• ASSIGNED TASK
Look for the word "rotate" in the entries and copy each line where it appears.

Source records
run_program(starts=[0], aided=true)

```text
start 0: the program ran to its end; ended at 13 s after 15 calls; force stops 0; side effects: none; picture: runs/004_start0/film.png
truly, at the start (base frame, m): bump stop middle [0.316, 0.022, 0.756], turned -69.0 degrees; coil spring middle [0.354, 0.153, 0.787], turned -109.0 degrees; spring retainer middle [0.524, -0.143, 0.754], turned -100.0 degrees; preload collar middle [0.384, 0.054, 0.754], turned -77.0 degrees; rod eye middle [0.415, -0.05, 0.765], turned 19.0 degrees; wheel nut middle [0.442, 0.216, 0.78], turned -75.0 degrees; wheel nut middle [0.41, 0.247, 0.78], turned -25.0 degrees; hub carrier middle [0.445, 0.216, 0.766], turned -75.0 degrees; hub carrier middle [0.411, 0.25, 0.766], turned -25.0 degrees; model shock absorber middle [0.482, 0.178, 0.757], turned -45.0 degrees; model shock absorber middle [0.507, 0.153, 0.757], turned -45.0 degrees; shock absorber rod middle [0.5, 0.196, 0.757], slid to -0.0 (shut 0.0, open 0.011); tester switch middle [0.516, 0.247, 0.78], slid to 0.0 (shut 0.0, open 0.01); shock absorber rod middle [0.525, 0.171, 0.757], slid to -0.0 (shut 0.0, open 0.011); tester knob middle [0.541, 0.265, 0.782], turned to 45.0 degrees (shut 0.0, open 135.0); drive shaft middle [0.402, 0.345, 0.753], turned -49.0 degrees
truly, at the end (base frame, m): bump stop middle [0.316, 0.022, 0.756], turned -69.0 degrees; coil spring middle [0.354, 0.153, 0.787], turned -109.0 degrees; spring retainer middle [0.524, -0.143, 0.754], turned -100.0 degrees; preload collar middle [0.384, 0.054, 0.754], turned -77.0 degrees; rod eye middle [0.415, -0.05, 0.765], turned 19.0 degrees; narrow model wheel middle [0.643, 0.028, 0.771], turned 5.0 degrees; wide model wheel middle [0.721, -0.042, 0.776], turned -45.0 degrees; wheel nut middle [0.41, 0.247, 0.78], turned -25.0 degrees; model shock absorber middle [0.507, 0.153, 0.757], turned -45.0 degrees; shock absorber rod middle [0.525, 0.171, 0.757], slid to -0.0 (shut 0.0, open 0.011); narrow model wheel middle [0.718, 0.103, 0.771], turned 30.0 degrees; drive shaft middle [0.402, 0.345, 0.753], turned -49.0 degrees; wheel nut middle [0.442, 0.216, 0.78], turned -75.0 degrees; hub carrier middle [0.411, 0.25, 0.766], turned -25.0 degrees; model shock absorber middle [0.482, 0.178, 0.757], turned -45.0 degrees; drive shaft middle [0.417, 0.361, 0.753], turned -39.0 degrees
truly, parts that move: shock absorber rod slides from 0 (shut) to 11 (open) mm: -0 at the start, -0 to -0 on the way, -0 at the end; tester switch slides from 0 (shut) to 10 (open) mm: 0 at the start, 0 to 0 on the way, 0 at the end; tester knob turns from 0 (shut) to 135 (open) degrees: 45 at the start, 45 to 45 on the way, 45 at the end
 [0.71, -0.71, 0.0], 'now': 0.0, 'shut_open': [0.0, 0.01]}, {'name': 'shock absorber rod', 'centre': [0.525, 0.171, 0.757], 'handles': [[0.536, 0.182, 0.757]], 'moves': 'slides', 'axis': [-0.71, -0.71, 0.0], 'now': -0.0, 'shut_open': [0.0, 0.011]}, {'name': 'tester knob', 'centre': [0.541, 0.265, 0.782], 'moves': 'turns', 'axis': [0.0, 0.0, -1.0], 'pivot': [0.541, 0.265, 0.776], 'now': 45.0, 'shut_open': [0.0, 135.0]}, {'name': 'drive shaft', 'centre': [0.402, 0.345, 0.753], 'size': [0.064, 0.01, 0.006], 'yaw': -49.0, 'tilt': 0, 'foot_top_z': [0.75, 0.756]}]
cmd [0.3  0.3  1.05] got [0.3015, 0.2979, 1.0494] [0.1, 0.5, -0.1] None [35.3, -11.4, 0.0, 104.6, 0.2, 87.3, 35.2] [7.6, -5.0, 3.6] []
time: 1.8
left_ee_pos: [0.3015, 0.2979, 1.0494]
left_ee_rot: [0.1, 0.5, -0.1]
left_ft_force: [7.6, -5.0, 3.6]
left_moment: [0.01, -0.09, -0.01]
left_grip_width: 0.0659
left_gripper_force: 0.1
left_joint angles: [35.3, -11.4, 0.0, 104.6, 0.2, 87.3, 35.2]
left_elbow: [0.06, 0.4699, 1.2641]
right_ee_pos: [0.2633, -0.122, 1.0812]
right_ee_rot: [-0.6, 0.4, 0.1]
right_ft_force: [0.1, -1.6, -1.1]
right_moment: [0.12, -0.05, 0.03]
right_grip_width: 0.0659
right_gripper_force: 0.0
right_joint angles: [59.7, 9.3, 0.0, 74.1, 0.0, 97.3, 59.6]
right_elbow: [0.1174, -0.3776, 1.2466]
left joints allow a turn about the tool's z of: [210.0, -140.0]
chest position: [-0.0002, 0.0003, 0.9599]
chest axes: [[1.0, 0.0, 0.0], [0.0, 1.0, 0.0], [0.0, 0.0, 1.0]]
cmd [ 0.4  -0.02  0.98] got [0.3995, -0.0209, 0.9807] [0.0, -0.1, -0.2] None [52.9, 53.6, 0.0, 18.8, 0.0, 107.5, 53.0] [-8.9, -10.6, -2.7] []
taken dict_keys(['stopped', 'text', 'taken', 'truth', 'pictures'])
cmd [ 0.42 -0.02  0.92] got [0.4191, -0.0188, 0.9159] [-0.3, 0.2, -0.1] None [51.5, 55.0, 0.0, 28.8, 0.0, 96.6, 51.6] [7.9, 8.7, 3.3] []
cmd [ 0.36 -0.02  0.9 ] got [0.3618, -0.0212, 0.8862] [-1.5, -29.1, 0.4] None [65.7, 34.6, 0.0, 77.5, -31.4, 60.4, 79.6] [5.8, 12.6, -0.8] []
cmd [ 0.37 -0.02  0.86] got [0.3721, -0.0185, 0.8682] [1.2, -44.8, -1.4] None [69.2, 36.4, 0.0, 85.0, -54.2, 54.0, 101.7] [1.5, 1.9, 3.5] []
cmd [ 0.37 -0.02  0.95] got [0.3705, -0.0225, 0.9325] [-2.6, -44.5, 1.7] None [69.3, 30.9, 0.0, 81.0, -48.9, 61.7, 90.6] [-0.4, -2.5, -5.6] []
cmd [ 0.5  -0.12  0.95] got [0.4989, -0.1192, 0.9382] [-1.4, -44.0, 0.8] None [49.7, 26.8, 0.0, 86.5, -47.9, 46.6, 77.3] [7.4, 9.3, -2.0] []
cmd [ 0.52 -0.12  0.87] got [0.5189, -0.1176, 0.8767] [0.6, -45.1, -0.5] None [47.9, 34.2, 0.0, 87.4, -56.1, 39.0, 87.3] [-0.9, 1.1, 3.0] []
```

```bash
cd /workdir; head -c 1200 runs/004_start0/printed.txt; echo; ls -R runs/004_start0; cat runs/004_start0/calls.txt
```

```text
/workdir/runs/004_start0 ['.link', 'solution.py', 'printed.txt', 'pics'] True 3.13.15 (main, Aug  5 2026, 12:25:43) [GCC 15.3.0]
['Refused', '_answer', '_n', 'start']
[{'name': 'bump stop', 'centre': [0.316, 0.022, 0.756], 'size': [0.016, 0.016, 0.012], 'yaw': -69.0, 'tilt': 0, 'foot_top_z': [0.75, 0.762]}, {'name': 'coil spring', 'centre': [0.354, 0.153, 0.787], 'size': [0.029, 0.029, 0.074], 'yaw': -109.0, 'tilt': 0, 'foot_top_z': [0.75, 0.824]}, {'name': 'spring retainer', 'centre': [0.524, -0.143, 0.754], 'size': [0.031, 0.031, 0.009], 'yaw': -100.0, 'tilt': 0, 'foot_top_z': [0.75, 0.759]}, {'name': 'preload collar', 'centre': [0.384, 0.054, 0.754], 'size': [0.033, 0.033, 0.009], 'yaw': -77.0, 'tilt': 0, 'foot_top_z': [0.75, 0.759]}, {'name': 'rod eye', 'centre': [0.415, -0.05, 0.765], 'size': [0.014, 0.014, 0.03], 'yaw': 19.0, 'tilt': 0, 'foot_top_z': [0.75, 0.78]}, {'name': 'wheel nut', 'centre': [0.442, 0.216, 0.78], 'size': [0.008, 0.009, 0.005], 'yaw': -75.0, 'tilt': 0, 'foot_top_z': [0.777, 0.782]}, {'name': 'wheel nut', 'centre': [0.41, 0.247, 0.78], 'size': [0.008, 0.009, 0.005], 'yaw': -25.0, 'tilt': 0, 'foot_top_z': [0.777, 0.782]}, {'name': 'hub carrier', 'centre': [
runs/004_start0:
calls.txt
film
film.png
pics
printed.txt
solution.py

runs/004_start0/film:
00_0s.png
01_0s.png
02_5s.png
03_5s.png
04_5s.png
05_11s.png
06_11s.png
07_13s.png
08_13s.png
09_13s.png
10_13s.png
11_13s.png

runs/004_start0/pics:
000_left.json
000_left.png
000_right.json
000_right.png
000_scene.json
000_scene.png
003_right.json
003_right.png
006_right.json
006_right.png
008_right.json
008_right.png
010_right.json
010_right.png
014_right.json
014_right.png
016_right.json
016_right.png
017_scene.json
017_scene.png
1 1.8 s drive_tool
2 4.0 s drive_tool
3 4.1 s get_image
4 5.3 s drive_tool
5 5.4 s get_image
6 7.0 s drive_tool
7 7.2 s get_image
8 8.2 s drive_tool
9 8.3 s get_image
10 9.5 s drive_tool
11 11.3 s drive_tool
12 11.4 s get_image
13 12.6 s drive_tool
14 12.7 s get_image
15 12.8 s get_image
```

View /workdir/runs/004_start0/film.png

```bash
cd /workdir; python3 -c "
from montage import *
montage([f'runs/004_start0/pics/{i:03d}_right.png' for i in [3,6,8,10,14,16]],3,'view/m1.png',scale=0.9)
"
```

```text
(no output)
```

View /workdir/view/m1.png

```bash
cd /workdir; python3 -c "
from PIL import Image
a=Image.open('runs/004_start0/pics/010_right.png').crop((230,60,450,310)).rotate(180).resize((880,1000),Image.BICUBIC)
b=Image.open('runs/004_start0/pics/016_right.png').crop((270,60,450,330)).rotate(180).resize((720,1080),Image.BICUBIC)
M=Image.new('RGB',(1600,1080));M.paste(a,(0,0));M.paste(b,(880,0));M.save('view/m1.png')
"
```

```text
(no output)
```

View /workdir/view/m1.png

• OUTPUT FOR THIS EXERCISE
a=Image.open('runs/004_start0/pics/010_right.png').crop((230,60,450,310)).rotate(180).resize((880,1000),Image.BICUBIC)
b=Image.open('runs/004_start0/pics/016_right.png').crop((270,60,450,330)).rotate(180).resize((720,1080),Image.BICUBIC)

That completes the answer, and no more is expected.